Anupama Medhi

A QR Code and a House Half-Built

India

A QR Code and a House Half-Built

In Jagiroad, about 86 kilometres from Guwahati, deeper into Assam in India’s Northeast—often described as the country’s eastern frontier, Anupama Medhi, 42, arrives before the weekly market has fully found its voice. The day begins the way it always does: she and her husband go first to the mandi (a wholesale produce market), buy vegetables in bulk, and then sell them piece by piece to people who measure the week’s budget as carefully as they measure coriander. By the time the first customers drift in, her stall is already arranged with the precision of habit—okra stacked like small green promises, tomatoes turned to show their best side, coriander tied into neat bundles. Her stall is small, but her arithmetic is not. When you ask about payments, she doesn’t answer right away. She reaches into her bag and pulls out a printed QR code, slightly curled at the edges now from being handled, shown, tucked away, shown again. Cash is still common here, she says, because the ecosystem around her is still cash.

But she keeps the QR visible because choice matters. Some buyers want the speed of digital; some want the familiarity of notes in the hand. She has learned to live in both worlds at once, one foot planted in what works today, the other testing what might work tomorrow. “Both options,” she says, holding it up like a menu: cash for those who want cash, digital for those who can. The gesture is simple, almost casual, but it carries the weight of a place in transition, one economy still speaking cash, another arriving in pixels.

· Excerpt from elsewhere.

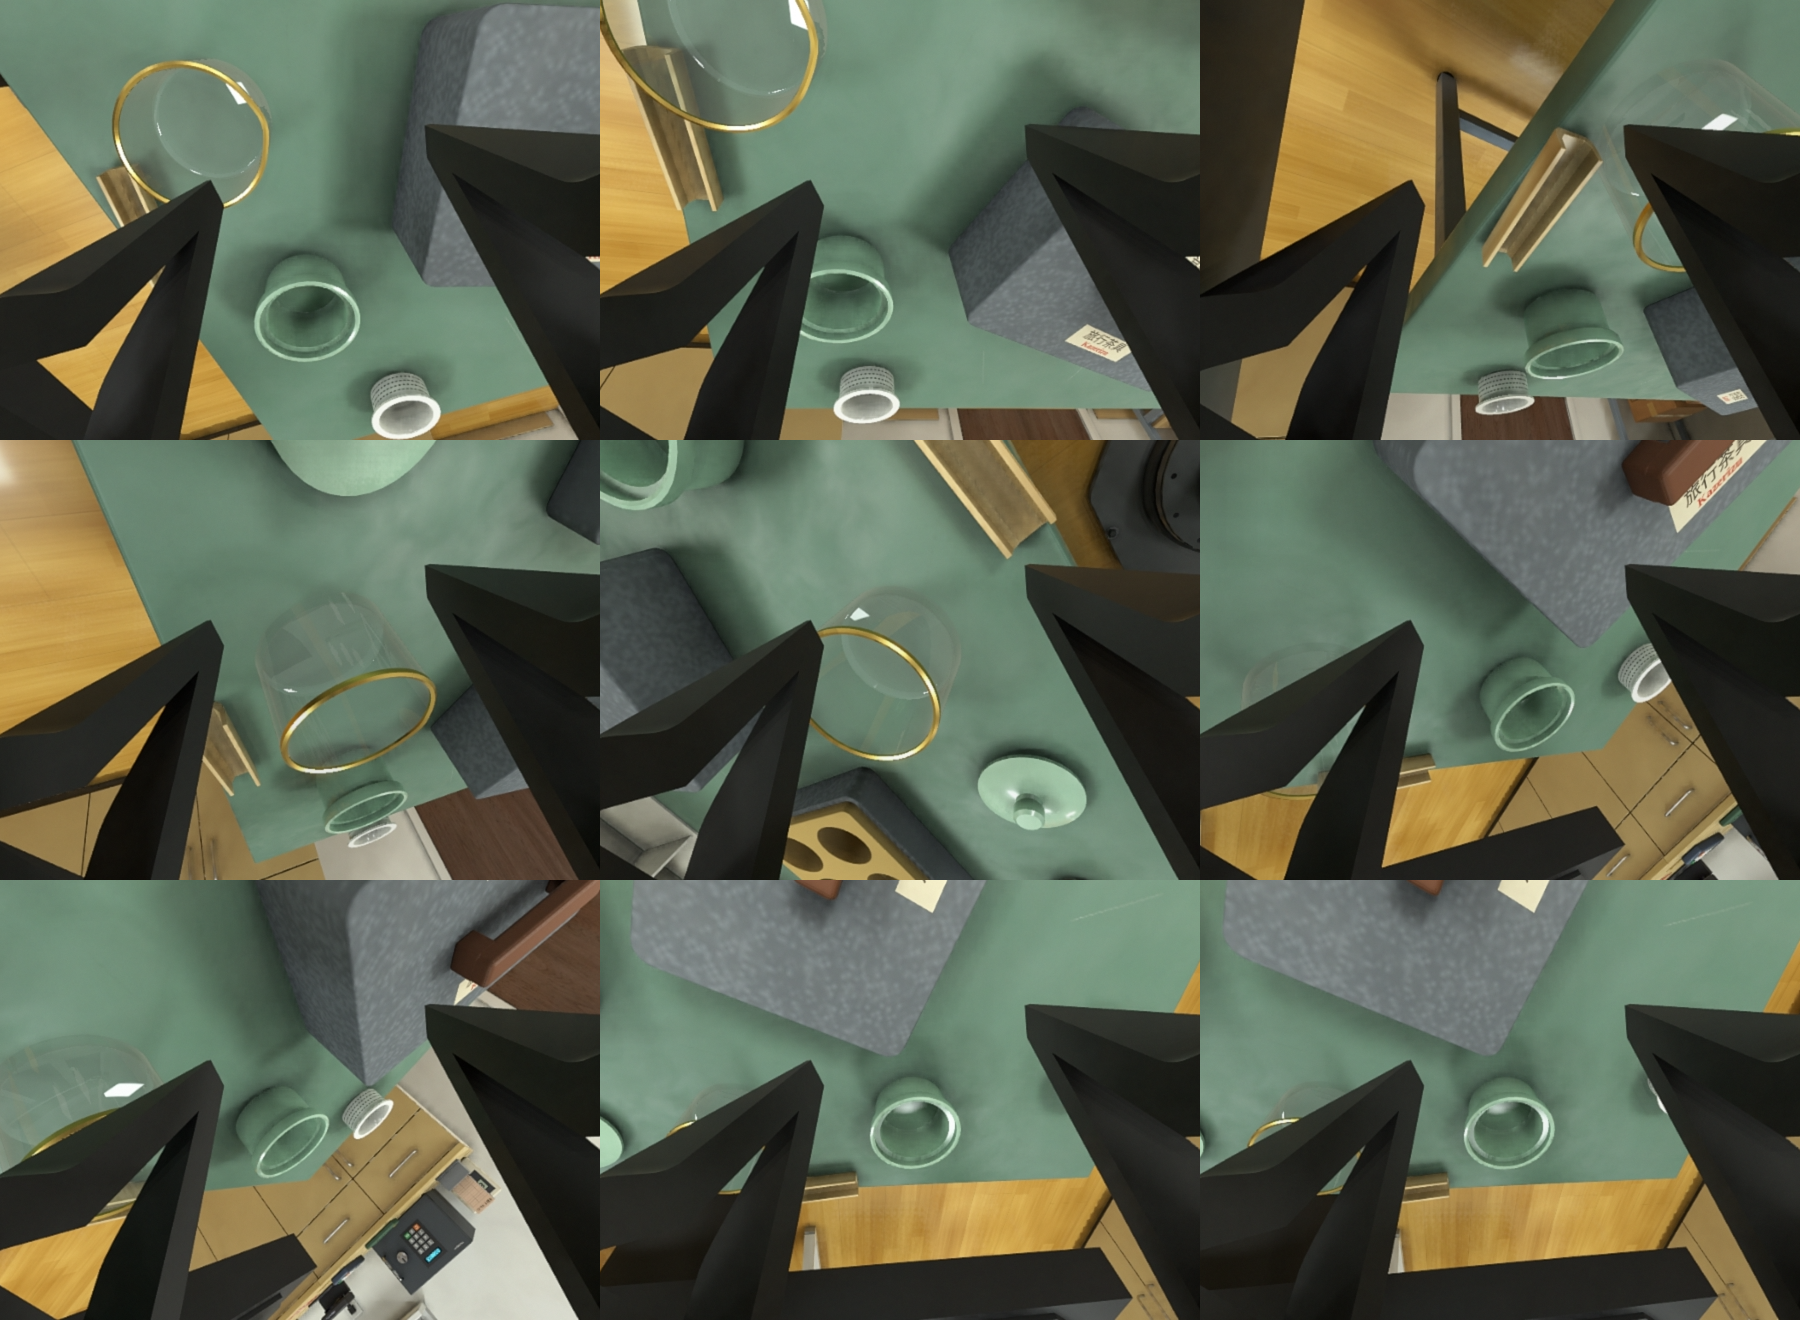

She doesn’t talk about digital payments as a trend. She talks about them the way you talk about a tool that has quietly changed your fate. The house she is building, nearly ₹8 lakh (USD ~9.6k) already spent, with only 5–10% left, she estimates, feels possible largely because more money has been flowing straight into an account when customers pay by QR. Digital receipts make her savings feel “real”: accounted for, easier to track, harder to leak away in the shuffle of a cash day.

Cash still dominates around her, and she won’t pretend otherwise. Many buyers still pay in notes because that’s what the local ecosystem runs on. But when she can choose, she prefers the certainty of the deposit—the quiet discipline of money that lands where it should. She wants to move further toward digital, slowly, as the people and systems around her catch up, because she has seen what it can do: not just speed up a transaction, but build a future one verified payment at a time.

The gap is small on paper and vast in lived reality. Assam shows strong signals of financial access—many women report having a bank account they themselves use, yet independent device access is weaker, with fewer women reporting a phone they themselves use. And even when money arrives digitally, the controls are not fully hers. She has an account in her name and says it makes her feel secure, proof that she is inside the formal system. But she isn’t digitally literate enough to manage transactions confidently; checking balances, navigating steps on a phone, cashing out, much of it is still handled by her husband. She says it plainly: if she knew it more, she would be able to save more.

That’s the real pivot point. India has expanded access at scale, and it shows. But active, confident usage, especially independent usage, still trails. Anupama’s market stall becomes a microcosm of the Northeast’s cash–digital dichotomy: infrastructure arriving faster than confidence, access arriving faster than control. The Alliance’s work in Assam exists for this exact moment, not to celebrate digitisation as an end in itself, but to make digital payments usable, trusted, and genuinely within reach for people who are already doing the hardest part: earning, saving, and building a life one market day at a time.